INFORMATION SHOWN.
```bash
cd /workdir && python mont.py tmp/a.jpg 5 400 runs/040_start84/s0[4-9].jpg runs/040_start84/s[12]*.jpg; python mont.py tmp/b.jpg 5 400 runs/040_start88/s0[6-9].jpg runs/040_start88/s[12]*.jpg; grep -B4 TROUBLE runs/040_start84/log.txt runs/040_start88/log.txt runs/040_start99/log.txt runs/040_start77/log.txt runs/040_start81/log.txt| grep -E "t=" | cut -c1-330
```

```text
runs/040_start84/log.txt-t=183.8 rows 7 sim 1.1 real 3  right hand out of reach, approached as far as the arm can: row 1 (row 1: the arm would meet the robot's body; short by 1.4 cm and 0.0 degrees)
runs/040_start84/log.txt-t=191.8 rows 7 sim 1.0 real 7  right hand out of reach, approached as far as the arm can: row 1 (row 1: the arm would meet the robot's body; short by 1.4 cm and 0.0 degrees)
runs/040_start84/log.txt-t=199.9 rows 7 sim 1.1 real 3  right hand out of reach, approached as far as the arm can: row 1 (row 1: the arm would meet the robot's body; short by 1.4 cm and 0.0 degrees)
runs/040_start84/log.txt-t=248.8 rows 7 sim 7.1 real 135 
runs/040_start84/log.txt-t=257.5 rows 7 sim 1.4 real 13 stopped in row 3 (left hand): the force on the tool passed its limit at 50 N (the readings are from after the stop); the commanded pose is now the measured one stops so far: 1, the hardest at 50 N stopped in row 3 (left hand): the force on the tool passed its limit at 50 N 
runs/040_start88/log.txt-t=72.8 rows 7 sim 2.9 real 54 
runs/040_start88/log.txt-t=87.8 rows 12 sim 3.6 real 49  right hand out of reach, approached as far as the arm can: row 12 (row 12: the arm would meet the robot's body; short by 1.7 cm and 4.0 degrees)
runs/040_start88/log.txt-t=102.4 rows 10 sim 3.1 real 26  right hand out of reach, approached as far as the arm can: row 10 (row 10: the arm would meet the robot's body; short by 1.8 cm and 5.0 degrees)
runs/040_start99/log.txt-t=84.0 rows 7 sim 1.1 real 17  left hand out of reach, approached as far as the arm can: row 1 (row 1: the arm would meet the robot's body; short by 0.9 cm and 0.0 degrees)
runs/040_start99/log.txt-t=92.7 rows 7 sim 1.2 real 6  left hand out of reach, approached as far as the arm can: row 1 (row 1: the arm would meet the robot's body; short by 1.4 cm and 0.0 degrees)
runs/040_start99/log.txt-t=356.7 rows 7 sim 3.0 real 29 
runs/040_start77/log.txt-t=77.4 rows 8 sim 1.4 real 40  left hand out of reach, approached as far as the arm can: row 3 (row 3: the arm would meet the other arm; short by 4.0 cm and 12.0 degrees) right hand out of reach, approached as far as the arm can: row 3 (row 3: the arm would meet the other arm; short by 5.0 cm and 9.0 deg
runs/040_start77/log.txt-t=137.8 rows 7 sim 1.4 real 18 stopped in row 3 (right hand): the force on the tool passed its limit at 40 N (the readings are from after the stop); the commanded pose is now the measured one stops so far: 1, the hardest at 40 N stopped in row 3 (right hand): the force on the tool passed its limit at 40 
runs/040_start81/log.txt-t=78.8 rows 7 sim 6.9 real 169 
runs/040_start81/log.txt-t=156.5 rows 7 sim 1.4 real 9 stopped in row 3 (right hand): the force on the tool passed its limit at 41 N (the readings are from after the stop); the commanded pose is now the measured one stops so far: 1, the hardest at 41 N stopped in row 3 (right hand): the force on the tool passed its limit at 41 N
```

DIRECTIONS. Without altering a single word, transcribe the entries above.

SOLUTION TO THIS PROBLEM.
```bash
cd /workdir && python mont.py tmp/a.jpg 5 400 runs/040_start84/s0[4-9].jpg runs/040_start84/s[12]*.jpg; python mont.py tmp/b.jpg 5 400 runs/040_start88/s0[6-9].jpg runs/040_start88/s[12]*.jpg; grep -B4 TROUBLE runs/040_start84/log.txt runs/040_start88/log.txt runs/040_start99/log.txt runs/040_start77/log.txt runs/040_start81/log.txt| grep -E "t=" | cut -c1-330
```

```text
runs/040_start84/log.txt-t=183.8 rows 7 sim 1.1 real 3  right hand out of reach, approached as far as the arm can: row 1 (row 1: the arm would meet the robot's body; short by 1.4 cm and 0.0 degrees)
runs/040_start84/log.txt-t=191.8 rows 7 sim 1.0 real 7  right hand out of reach, approached as far as the arm can: row 1 (row 1: the arm would meet the robot's body; short by 1.4 cm and 0.0 degrees)
runs/040_start84/log.txt-t=199.9 rows 7 sim 1.1 real 3  right hand out of reach, approached as far as the arm can: row 1 (row 1: the arm would meet the robot's body; short by 1.4 cm and 0.0 degrees)
runs/040_start84/log.txt-t=248.8 rows 7 sim 7.1 real 135 
runs/040_start84/log.txt-t=257.5 rows 7 sim 1.4 real 13 stopped in row 3 (left hand): the force on the tool passed its limit at 50 N (the readings are from after the stop); the commanded pose is now the measured one stops so far: 1, the hardest at 50 N stopped in row 3 (left hand): the force on the tool passed its limit at 50 N 
runs/040_start88/log.txt-t=72.8 rows 7 sim 2.9 real 54 
runs/040_start88/log.txt-t=87.8 rows 12 sim 3.6 real 49  right hand out of reach, approached as far as the arm can: row 12 (row 12: the arm would meet the robot's body; short by 1.7 cm and 4.0 degrees)
runs/040_start88/log.txt-t=102.4 rows 10 sim 3.1 real 26  right hand out of reach, approached as far as the arm can: row 10 (row 10: the arm would meet the robot's body; short by 1.8 cm and 5.0 degrees)
runs/040_start99/log.txt-t=84.0 rows 7 sim 1.1 real 17  left hand out of reach, approached as far as the arm can: row 1 (row 1: the arm would meet the robot's body; short by 0.9 cm and 0.0 degrees)
runs/040_start99/log.txt-t=92.7 rows 7 sim 1.2 real 6  left hand out of reach, approached as far as the arm can: row 1 (row 1: the arm would meet the robot's body; short by 1.4 cm and 0.0 degrees)
runs/040_start99/log.txt-t=356.7 rows 7 sim 3.0 real 29 
runs/040_start77/log.txt-t=77.4 rows 8 sim 1.4 real 40  left hand out of reach, approached as far as the arm can: row 3 (row 3: the arm would meet the other arm; short by 4.0 cm and 12.0 degrees) right hand out of reach, approached as far as the arm can: row 3 (row 3: the arm would meet the other arm; short by 5.0 cm and 9.0 deg
runs/040_start77/log.txt-t=137.8 rows 7 sim 1.4 real 18 stopped in row 3 (right hand): the force on the tool passed its limit at 40 N (the readings are from after the stop); the commanded pose is now the measured one stops so far: 1, the hardest at 40 N stopped in row 3 (right hand): the force on the tool passed its limit at 40 
runs/040_start81/log.txt-t=78.8 rows 7 sim 6.9 real 169 
runs/040_start81/log.txt-t=156.5 rows 7 sim 1.4 real 9 stopped in row 3 (right hand): the force on the tool passed its limit at 41 N (the readings are from after the stop); the commanded pose is now the measured one stops so far: 1, the hardest at 41 N stopped in row 3 (right hand): the force on the tool passed its limit at 41 N
```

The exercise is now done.